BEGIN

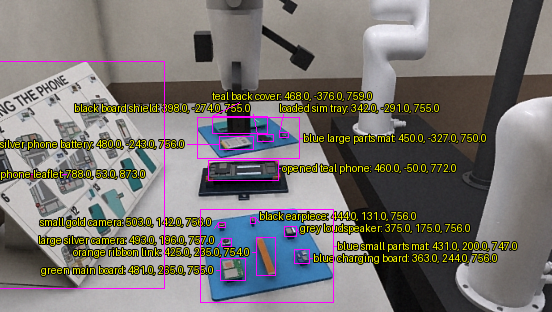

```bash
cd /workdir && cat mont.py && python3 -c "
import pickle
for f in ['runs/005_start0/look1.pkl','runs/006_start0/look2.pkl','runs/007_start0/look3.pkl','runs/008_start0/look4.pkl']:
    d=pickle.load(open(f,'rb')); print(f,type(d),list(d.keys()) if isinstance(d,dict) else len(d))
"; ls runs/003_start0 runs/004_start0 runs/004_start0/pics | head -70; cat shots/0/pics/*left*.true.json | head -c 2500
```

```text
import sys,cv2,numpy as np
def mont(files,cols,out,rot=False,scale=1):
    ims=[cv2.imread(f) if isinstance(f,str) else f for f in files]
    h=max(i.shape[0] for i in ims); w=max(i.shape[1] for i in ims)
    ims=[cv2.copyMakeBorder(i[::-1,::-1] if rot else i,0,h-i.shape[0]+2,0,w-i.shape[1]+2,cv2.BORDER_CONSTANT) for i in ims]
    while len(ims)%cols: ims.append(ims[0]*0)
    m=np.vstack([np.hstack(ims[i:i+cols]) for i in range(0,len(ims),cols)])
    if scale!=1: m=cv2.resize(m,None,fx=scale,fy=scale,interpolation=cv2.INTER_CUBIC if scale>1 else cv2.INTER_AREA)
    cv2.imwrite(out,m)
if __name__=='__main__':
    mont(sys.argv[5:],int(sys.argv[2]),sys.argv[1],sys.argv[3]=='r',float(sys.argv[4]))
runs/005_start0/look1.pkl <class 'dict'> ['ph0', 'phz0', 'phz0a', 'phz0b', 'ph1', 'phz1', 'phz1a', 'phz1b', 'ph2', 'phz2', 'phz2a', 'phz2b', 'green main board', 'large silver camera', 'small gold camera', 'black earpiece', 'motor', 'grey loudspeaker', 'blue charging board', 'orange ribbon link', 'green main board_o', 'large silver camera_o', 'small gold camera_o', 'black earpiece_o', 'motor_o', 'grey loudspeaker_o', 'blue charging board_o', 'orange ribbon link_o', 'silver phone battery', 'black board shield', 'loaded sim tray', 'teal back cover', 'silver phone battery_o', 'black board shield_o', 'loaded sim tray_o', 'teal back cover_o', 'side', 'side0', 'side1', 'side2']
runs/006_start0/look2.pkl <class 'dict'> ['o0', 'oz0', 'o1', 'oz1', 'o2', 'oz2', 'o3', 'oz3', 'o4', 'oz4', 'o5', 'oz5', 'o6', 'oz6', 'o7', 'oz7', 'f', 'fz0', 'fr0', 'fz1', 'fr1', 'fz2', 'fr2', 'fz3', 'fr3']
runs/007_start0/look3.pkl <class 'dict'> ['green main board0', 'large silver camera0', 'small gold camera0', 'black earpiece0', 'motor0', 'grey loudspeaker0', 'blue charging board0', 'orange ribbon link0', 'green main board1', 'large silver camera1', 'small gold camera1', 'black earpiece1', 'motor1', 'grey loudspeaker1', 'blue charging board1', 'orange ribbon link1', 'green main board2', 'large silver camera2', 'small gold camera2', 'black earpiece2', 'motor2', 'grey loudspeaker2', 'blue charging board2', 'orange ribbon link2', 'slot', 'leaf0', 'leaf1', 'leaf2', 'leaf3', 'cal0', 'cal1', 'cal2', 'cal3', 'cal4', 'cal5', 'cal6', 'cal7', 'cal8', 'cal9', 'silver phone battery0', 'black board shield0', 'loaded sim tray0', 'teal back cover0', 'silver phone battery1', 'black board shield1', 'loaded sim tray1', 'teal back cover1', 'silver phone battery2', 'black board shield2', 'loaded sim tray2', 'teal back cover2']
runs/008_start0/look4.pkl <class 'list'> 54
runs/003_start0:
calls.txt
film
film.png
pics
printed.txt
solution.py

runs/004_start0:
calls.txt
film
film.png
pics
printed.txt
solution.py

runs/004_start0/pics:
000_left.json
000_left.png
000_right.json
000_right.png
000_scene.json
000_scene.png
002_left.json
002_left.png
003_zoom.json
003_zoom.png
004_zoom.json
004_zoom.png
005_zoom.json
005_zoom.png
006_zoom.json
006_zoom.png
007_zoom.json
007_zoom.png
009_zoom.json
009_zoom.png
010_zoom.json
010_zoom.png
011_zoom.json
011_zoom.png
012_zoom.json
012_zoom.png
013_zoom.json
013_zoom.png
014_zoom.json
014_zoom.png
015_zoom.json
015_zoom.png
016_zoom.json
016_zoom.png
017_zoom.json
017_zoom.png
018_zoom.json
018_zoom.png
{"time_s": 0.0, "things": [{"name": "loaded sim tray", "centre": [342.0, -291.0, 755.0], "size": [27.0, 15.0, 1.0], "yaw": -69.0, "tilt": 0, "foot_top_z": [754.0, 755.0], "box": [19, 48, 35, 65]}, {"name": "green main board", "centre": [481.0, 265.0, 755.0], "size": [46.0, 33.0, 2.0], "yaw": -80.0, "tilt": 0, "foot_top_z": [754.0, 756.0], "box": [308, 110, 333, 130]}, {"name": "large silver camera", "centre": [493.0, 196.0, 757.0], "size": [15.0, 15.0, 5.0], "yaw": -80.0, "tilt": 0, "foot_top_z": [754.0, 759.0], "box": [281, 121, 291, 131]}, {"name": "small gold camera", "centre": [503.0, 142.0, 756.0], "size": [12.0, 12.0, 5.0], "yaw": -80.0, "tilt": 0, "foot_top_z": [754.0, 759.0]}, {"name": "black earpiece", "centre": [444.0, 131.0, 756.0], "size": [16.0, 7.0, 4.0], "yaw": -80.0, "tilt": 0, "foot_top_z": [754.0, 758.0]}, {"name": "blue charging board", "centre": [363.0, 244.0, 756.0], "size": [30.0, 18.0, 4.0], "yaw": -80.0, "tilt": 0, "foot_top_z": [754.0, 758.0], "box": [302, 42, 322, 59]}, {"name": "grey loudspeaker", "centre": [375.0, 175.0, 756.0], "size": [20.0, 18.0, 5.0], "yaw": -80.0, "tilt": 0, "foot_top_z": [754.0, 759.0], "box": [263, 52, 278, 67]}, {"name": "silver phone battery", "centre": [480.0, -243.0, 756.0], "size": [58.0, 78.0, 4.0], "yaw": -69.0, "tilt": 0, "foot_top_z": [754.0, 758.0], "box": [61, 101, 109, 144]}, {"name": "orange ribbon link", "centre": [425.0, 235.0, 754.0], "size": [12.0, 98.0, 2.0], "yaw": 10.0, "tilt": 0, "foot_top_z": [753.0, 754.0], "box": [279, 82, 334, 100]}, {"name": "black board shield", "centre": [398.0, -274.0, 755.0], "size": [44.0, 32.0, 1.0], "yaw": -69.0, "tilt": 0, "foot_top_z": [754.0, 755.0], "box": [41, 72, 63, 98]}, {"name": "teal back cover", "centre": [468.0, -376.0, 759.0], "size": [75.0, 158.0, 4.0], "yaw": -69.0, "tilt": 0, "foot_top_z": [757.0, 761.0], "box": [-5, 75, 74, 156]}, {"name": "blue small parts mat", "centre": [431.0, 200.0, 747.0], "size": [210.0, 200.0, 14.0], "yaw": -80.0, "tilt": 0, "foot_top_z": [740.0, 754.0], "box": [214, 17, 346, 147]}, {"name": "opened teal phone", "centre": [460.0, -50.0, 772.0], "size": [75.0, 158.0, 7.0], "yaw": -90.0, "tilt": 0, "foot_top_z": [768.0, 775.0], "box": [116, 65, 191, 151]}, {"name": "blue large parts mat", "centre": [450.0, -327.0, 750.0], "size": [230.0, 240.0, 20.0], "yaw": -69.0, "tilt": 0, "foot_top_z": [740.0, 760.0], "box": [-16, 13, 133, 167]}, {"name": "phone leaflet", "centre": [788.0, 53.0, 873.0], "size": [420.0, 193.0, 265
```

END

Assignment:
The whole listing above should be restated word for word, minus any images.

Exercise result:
```bash
cd /workdir && cat mont.py && python3 -c "
import pickle
for f in ['runs/005_start0/look1.pkl','runs/006_start0/look2.pkl','runs/007_start0/look3.pkl','runs/008_start0/look4.pkl']:
    d=pickle.load(open(f,'rb')); print(f,type(d),list(d.keys()) if isinstance(d,dict) else len(d))
"; ls runs/003_start0 runs/004_start0 runs/004_start0/pics | head -70; cat shots/0/pics/*left*.true.json | head -c 2500
```

```text
import sys,cv2,numpy as np
def mont(files,cols,out,rot=False,scale=1):
    ims=[cv2.imread(f) if isinstance(f,str) else f for f in files]
    h=max(i.shape[0] for i in ims); w=max(i.shape[1] for i in ims)
    ims=[cv2.copyMakeBorder(i[::-1,::-1] if rot else i,0,h-i.shape[0]+2,0,w-i.shape[1]+2,cv2.BORDER_CONSTANT) for i in ims]
    while len(ims)%cols: ims.append(ims[0]*0)
    m=np.vstack([np.hstack(ims[i:i+cols]) for i in range(0,len(ims),cols)])
    if scale!=1: m=cv2.resize(m,None,fx=scale,fy=scale,interpolation=cv2.INTER_CUBIC if scale>1 else cv2.INTER_AREA)
    cv2.imwrite(out,m)
if __name__=='__main__':
    mont(sys.argv[5:],int(sys.argv[2]),sys.argv[1],sys.argv[3]=='r',float(sys.argv[4]))
runs/005_start0/look1.pkl <class 'dict'> ['ph0', 'phz0', 'phz0a', 'phz0b', 'ph1', 'phz1', 'phz1a', 'phz1b', 'ph2', 'phz2', 'phz2a', 'phz2b', 'green main board', 'large silver camera', 'small gold camera', 'black earpiece', 'motor', 'grey loudspeaker', 'blue charging board', 'orange ribbon link', 'green main board_o', 'large silver camera_o', 'small gold camera_o', 'black earpiece_o', 'motor_o', 'grey loudspeaker_o', 'blue charging board_o', 'orange ribbon link_o', 'silver phone battery', 'black board shield', 'loaded sim tray', 'teal back cover', 'silver phone battery_o', 'black board shield_o', 'loaded sim tray_o', 'teal back cover_o', 'side', 'side0', 'side1', 'side2']
runs/006_start0/look2.pkl <class 'dict'> ['o0', 'oz0', 'o1', 'oz1', 'o2', 'oz2', 'o3', 'oz3', 'o4', 'oz4', 'o5', 'oz5', 'o6', 'oz6', 'o7', 'oz7', 'f', 'fz0', 'fr0', 'fz1', 'fr1', 'fz2', 'fr2', 'fz3', 'fr3']
runs/007_start0/look3.pkl <class 'dict'> ['green main board0', 'large silver camera0', 'small gold camera0', 'black earpiece0', 'motor0', 'grey loudspeaker0', 'blue charging board0', 'orange ribbon link0', 'green main board1', 'large silver camera1', 'small gold camera1', 'black earpiece1', 'motor1', 'grey loudspeaker1', 'blue charging board1', 'orange ribbon link1', 'green main board2', 'large silver camera2', 'small gold camera2', 'black earpiece2', 'motor2', 'grey loudspeaker2', 'blue charging board2', 'orange ribbon link2', 'slot', 'leaf0', 'leaf1', 'leaf2', 'leaf3', 'cal0', 'cal1', 'cal2', 'cal3', 'cal4', 'cal5', 'cal6', 'cal7', 'cal8', 'cal9', 'silver phone battery0', 'black board shield0', 'loaded sim tray0', 'teal back cover0', 'silver phone battery1', 'black board shield1', 'loaded sim tray1', 'teal back cover1', 'silver phone battery2', 'black board shield2', 'loaded sim tray2', 'teal back cover2']
runs/008_start0/look4.pkl <class 'list'> 54
runs/003_start0:
calls.txt
film
film.png
pics
printed.txt
solution.py

runs/004_start0:
calls.txt
film
film.png
pics
printed.txt
solution.py

runs/004_start0/pics:
000_left.json
000_left.png
000_right.json
000_right.png
000_scene.json
000_scene.png
002_left.json
002_left.png
003_zoom.json
003_zoom.png
004_zoom.json
004_zoom.png
005_zoom.json
005_zoom.png
006_zoom.json
006_zoom.png
007_zoom.json
007_zoom.png
009_zoom.json
009_zoom.png
010_zoom.json
010_zoom.png
011_zoom.json
011_zoom.png
012_zoom.json
012_zoom.png
013_zoom.json
013_zoom.png
014_zoom.json
014_zoom.png
015_zoom.json
015_zoom.png
016_zoom.json
016_zoom.png
017_zoom.json
017_zoom.png
018_zoom.json
018_zoom.png
{"time_s": 0.0, "things": [{"name": "loaded sim tray", "centre": [342.0, -291.0, 755.0], "size": [27.0, 15.0, 1.0], "yaw": -69.0, "tilt": 0, "foot_top_z": [754.0, 755.0], "box": [19, 48, 35, 65]}, {"name": "green main board", "centre": [481.0, 265.0, 755.0], "size": [46.0, 33.0, 2.0], "yaw": -80.0, "tilt": 0, "foot_top_z": [754.0, 756.0], "box": [308, 110, 333, 130]}, {"name": "large silver camera", "centre": [493.0, 196.0, 757.0], "size": [15.0, 15.0, 5.0], "yaw": -80.0, "tilt": 0, "foot_top_z": [754.0, 759.0], "box": [281, 121, 291, 131]}, {"name": "small gold camera", "centre": [503.0, 142.0, 756.0], "size": [12.0, 12.0, 5.0], "yaw": -80.0, "tilt": 0, "foot_top_z": [754.0, 759.0]}, {"name": "black earpiece", "centre": [444.0, 131.0, 756.0], "size": [16.0, 7.0, 4.0], "yaw": -80.0, "tilt": 0, "foot_top_z": [754.0, 758.0]}, {"name": "blue charging board", "centre": [363.0, 244.0, 756.0], "size": [30.0, 18.0, 4.0], "yaw": -80.0, "tilt": 0, "foot_top_z": [754.0, 758.0], "box": [302, 42, 322, 59]}, {"name": "grey loudspeaker", "centre": [375.0, 175.0, 756.0], "size": [20.0, 18.0, 5.0], "yaw": -80.0, "tilt": 0, "foot_top_z": [754.0, 759.0], "box": [263, 52, 278, 67]}, {"name": "silver phone battery", "centre": [480.0, -243.0, 756.0], "size": [58.0, 78.0, 4.0], "yaw": -69.0, "tilt": 0, "foot_top_z": [754.0, 758.0], "box": [61, 101, 109, 144]}, {"name": "orange ribbon link", "centre": [425.0, 235.0, 754.0], "size": [12.0, 98.0, 2.0], "yaw": 10.0, "tilt": 0, "foot_top_z": [753.0, 754.0], "box": [279, 82, 334, 100]}, {"name": "black board shield", "centre": [398.0, -274.0, 755.0], "size": [44.0, 32.0, 1.0], "yaw": -69.0, "tilt": 0, "foot_top_z": [754.0, 755.0], "box": [41, 72, 63, 98]}, {"name": "teal back cover", "centre": [468.0, -376.0, 759.0], "size": [75.0, 158.0, 4.0], "yaw": -69.0, "tilt": 0, "foot_top_z": [757.0, 761.0], "box": [-5, 75, 74, 156]}, {"name": "blue small parts mat", "centre": [431.0, 200.0, 747.0], "size": [210.0, 200.0, 14.0], "yaw": -80.0, "tilt": 0, "foot_top_z": [740.0, 754.0], "box": [214, 17, 346, 147]}, {"name": "opened teal phone", "centre": [460.0, -50.0, 772.0], "size": [75.0, 158.0, 7.0], "yaw": -90.0, "tilt": 0, "foot_top_z": [768.0, 775.0], "box": [116, 65, 191, 151]}, {"name": "blue large parts mat", "centre": [450.0, -327.0, 750.0], "size": [230.0, 240.0, 20.0], "yaw": -69.0, "tilt": 0, "foot_top_z": [740.0, 760.0], "box": [-16, 13, 133, 167]}, {"name": "phone leaflet", "centre": [788.0, 53.0, 873.0], "size": [420.0, 193.0, 265
```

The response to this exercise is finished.